Acabar el Icetex un crimen contra la juventud

Valmiro Sobrino Oliveros
Valmiro Sobrino Oliveros
Columnista
28 de febrero de 2025

El gobierno colombiano genera polémica al intentar reformar el Icetex, crucial para estudiantes de bajos recursos. Las acciones, que incluyen cerrar créditos, suscitan protestas y dudas sobre su impacto educativo.

Por Valmiro Sobrino Oliveros Lo que la juventud colombiana no esperó nunca del "gobierno del cambio" es que intentara acabar con el Icetex. La juventud estudiosa de menos recursos económicos cuyas familias no tienen ingresos suficientes para darles una educación de calidad en las universidades privadas del país, abrigaron la esperanza de que el gobierno de "las reformas sociales" reformara este instituto de crédito no acabándolo, sino fortaleciéndolo económicamente, ampliando el cupo de becas y reduciendo los intereses y los plazos de pago, para que los cientos de miles de adolescentes pobres tuvieran educación. Un estudio reciente realizado por la Universidad del Rosario con la Fundación Hanns Seidel revela que los jóvenes de Colombia requieren más becas y financiación para ir a la universidad. Los jóvenes le dieron el 68% de importancia a la calidad académica; 42% al costo de las matrículas por semestre y 34% a la oferta de programas. El resultado muestra una preocupación de nuestra juventud por su educación. En noviembre de 2024, La República reportó que cerca de 930.000 estudiantes colombianos tenían una línea de crédito del Icetex. Pero el gobierno del cambio anunció en noviembre pasado a través de su ministro de educación Daniel Rojas la intención de convertir al Icetex en un banco de primer piso que según palabras textuales del propio gobierno le "permitiera recaudar ahorro del público" para que "los grandes empresarios del país pudieran hacer sus movimientos financieros en ese banco para potenciar de verdad la educación en Colombia" Sic. En resumen, convertir a los estudiantes en unos clientes de un banco sometidos al régimen de la usura financiera. Las protestas de todo el país no se hicieron esperar y la idea no ha prosperado, pero el gobierno entonces tomó un camino peor: asfixiar presupuestalmente al Icetex y hace poco acaba de anunciar que se han cerrado los créditos para nuevos estudiantes en el próximo semestre.

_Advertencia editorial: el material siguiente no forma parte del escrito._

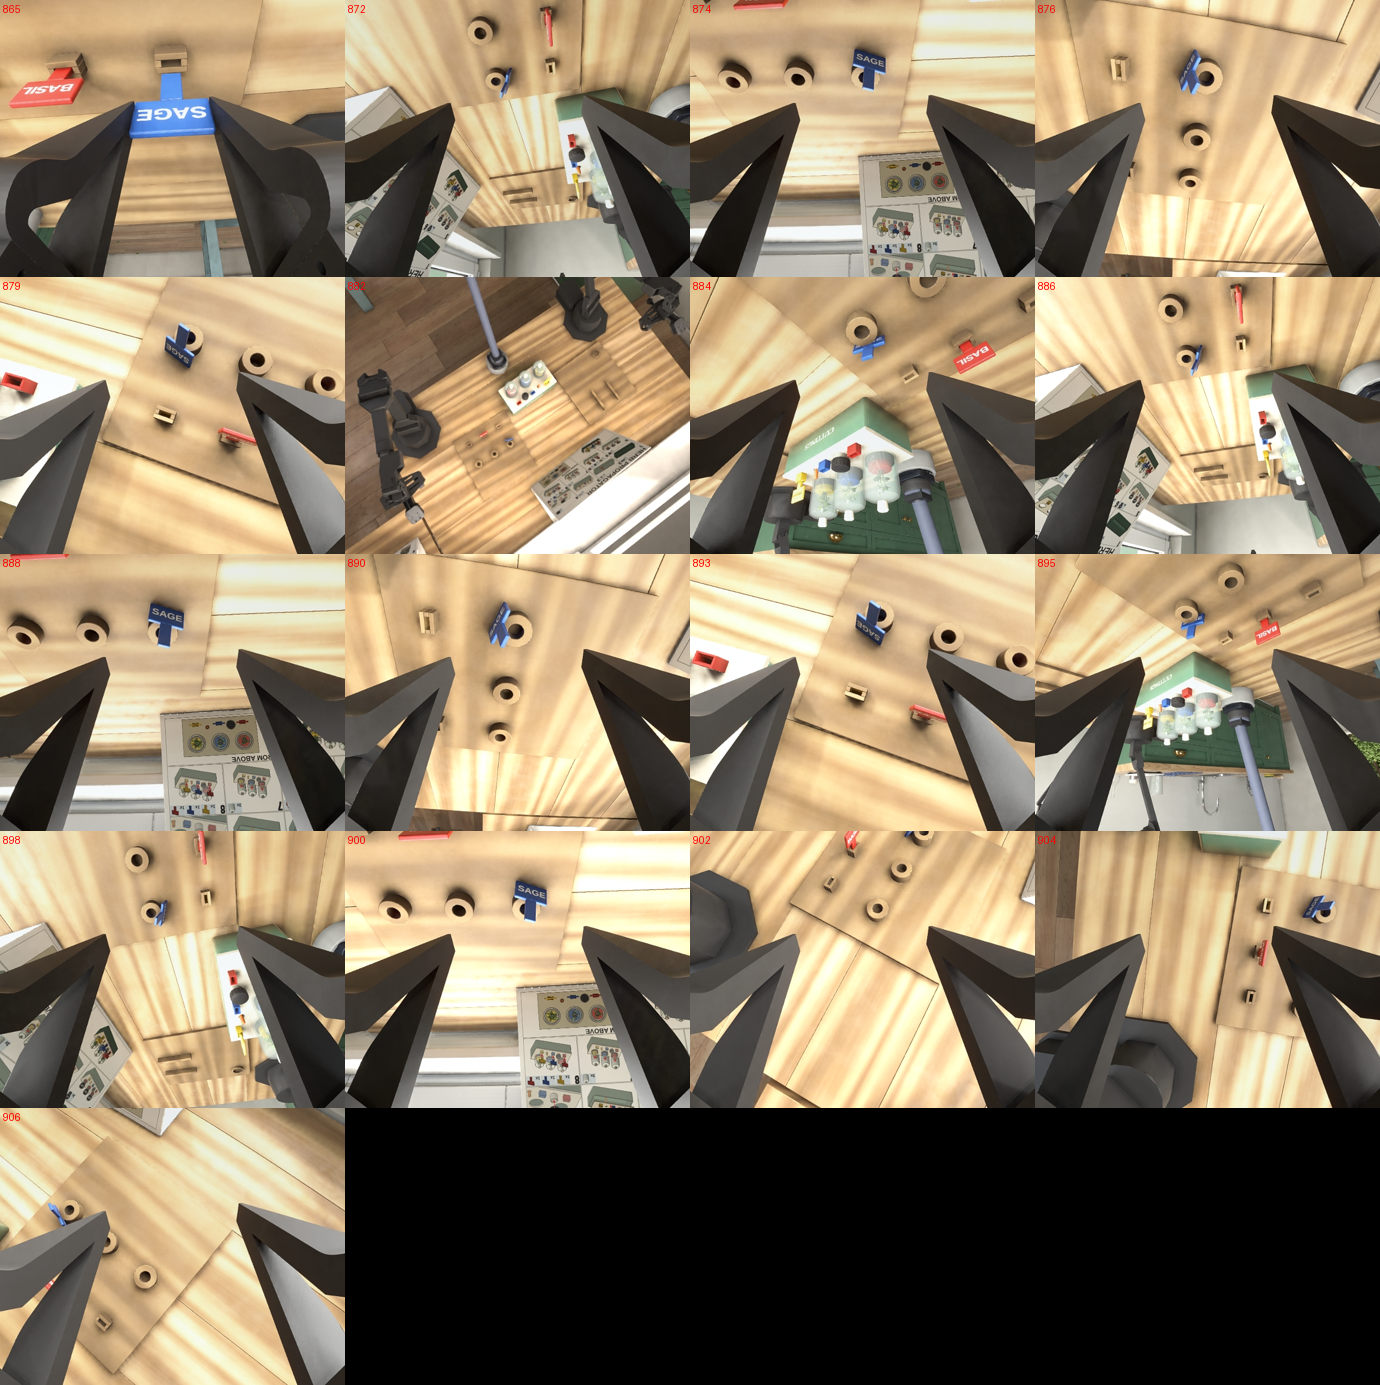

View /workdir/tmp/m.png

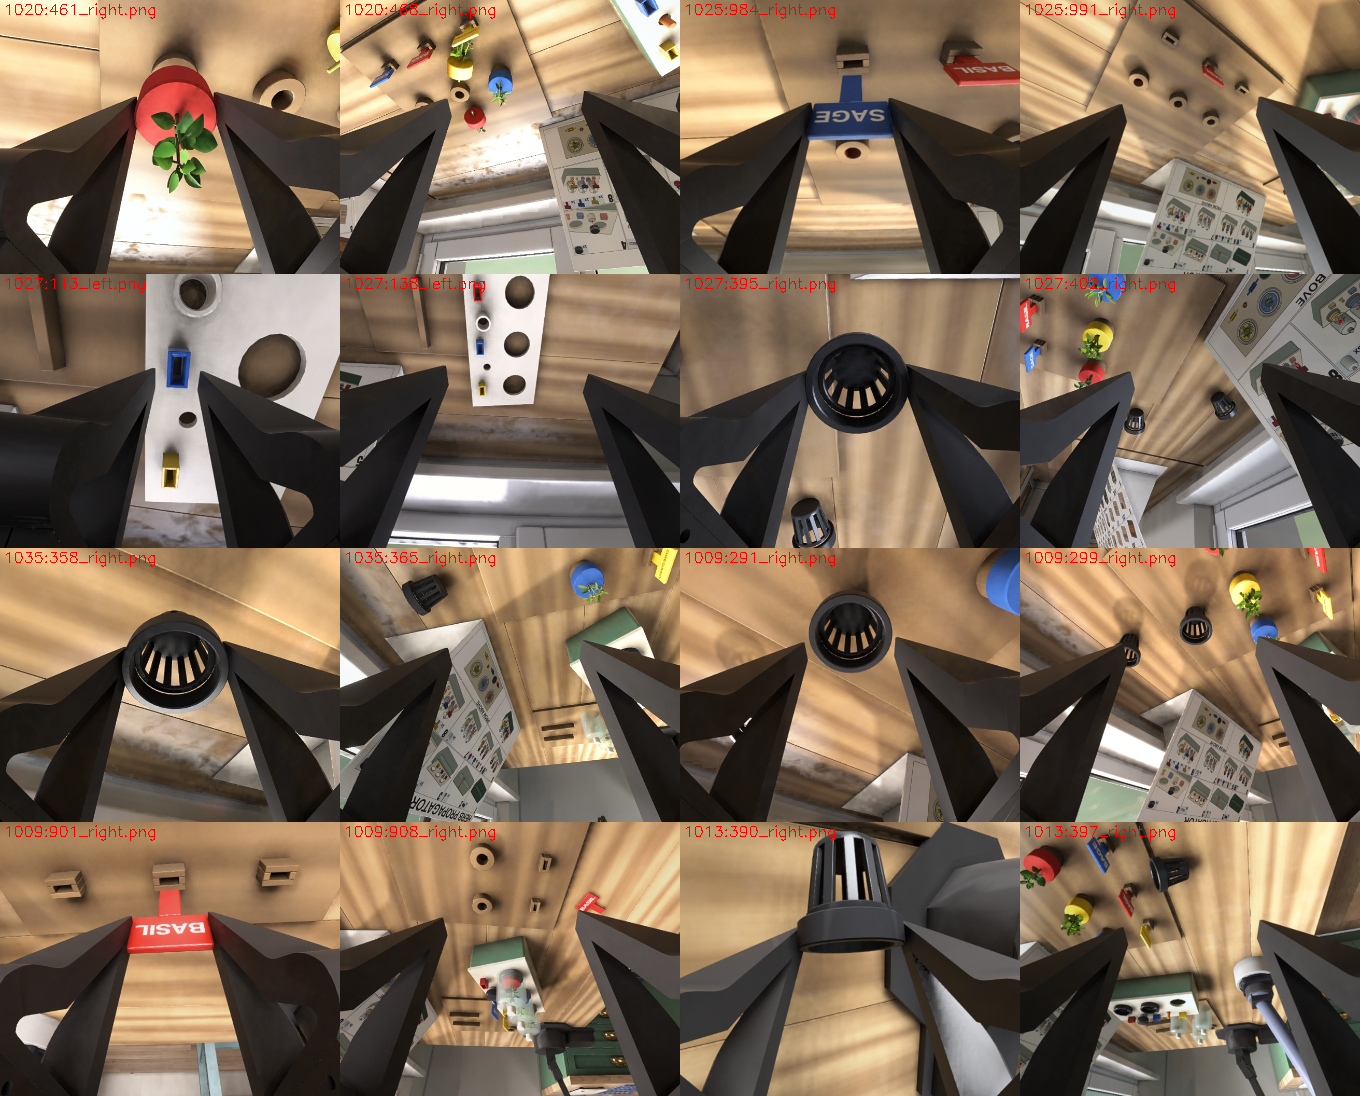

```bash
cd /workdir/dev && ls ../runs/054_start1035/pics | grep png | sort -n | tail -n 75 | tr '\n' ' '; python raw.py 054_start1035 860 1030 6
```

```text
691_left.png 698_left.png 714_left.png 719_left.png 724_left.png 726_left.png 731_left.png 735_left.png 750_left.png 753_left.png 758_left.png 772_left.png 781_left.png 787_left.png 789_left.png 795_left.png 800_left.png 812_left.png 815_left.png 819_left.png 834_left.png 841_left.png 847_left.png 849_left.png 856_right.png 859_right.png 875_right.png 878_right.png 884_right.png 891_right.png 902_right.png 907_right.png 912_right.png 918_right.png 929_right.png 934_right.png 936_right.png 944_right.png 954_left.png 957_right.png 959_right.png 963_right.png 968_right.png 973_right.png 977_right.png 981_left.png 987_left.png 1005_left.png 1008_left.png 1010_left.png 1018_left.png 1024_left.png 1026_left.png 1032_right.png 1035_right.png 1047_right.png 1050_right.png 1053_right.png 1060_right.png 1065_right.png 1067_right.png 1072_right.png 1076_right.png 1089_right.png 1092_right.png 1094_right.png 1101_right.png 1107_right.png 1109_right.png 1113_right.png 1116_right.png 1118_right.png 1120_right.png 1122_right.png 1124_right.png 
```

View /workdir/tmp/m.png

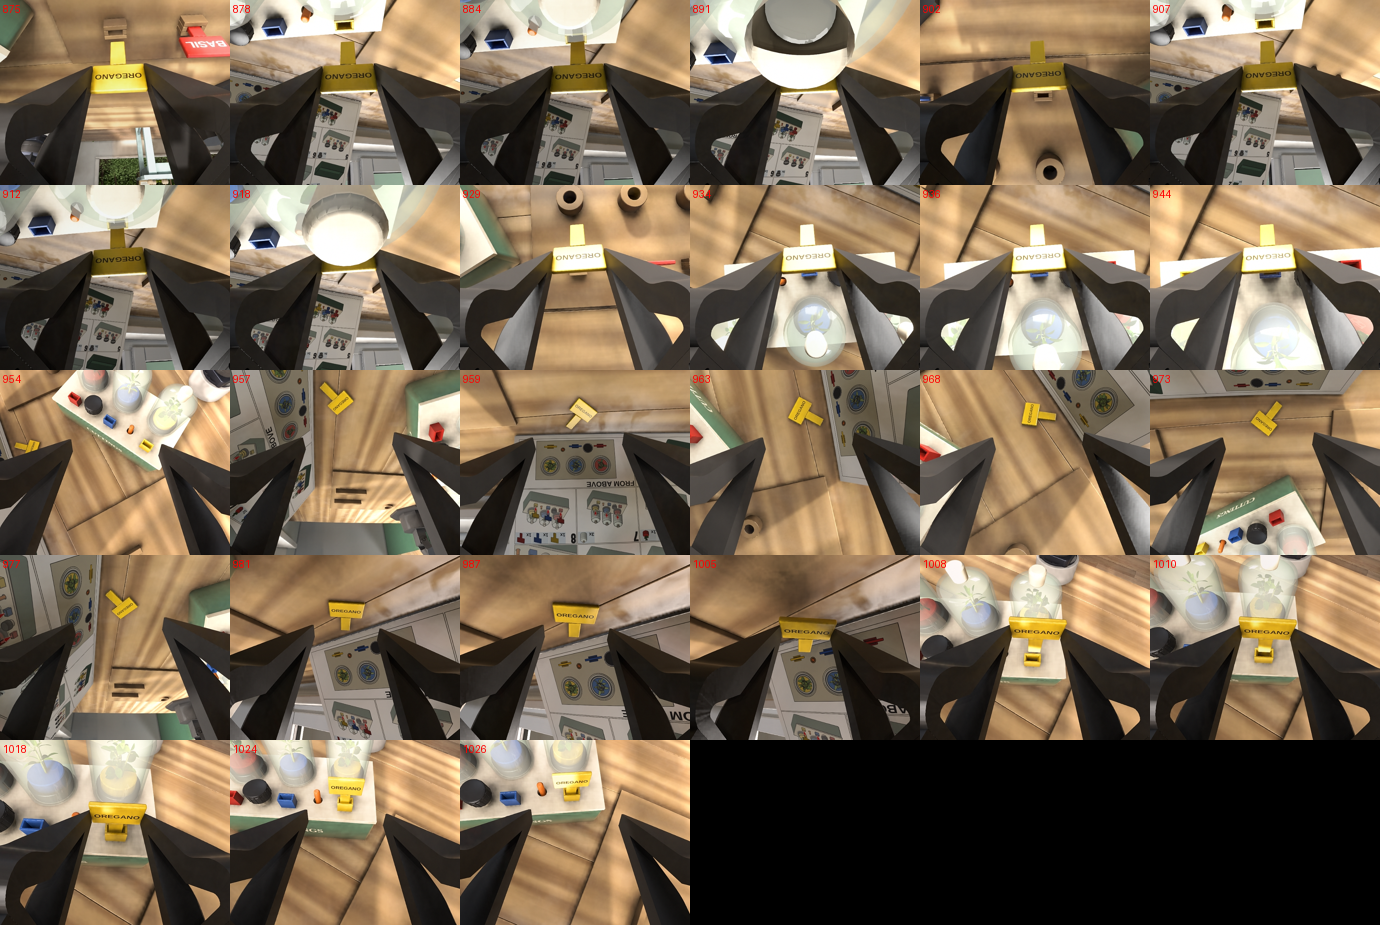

Unos analistas se han preguntado incrédulos: ¿Cómo se explica que un gobierno que prometió la reivindicación social en materia educativa de las clases pobres de Colombia, se le ocurra poner a nuestros jóvenes en las garras despiadadas de un banco privado? y ¿Cómo se explica que se hayan cerrado los créditos para miles de nuestros adolescentes ávidos de estudios superiores? Es un crimen contra nuestra juventud.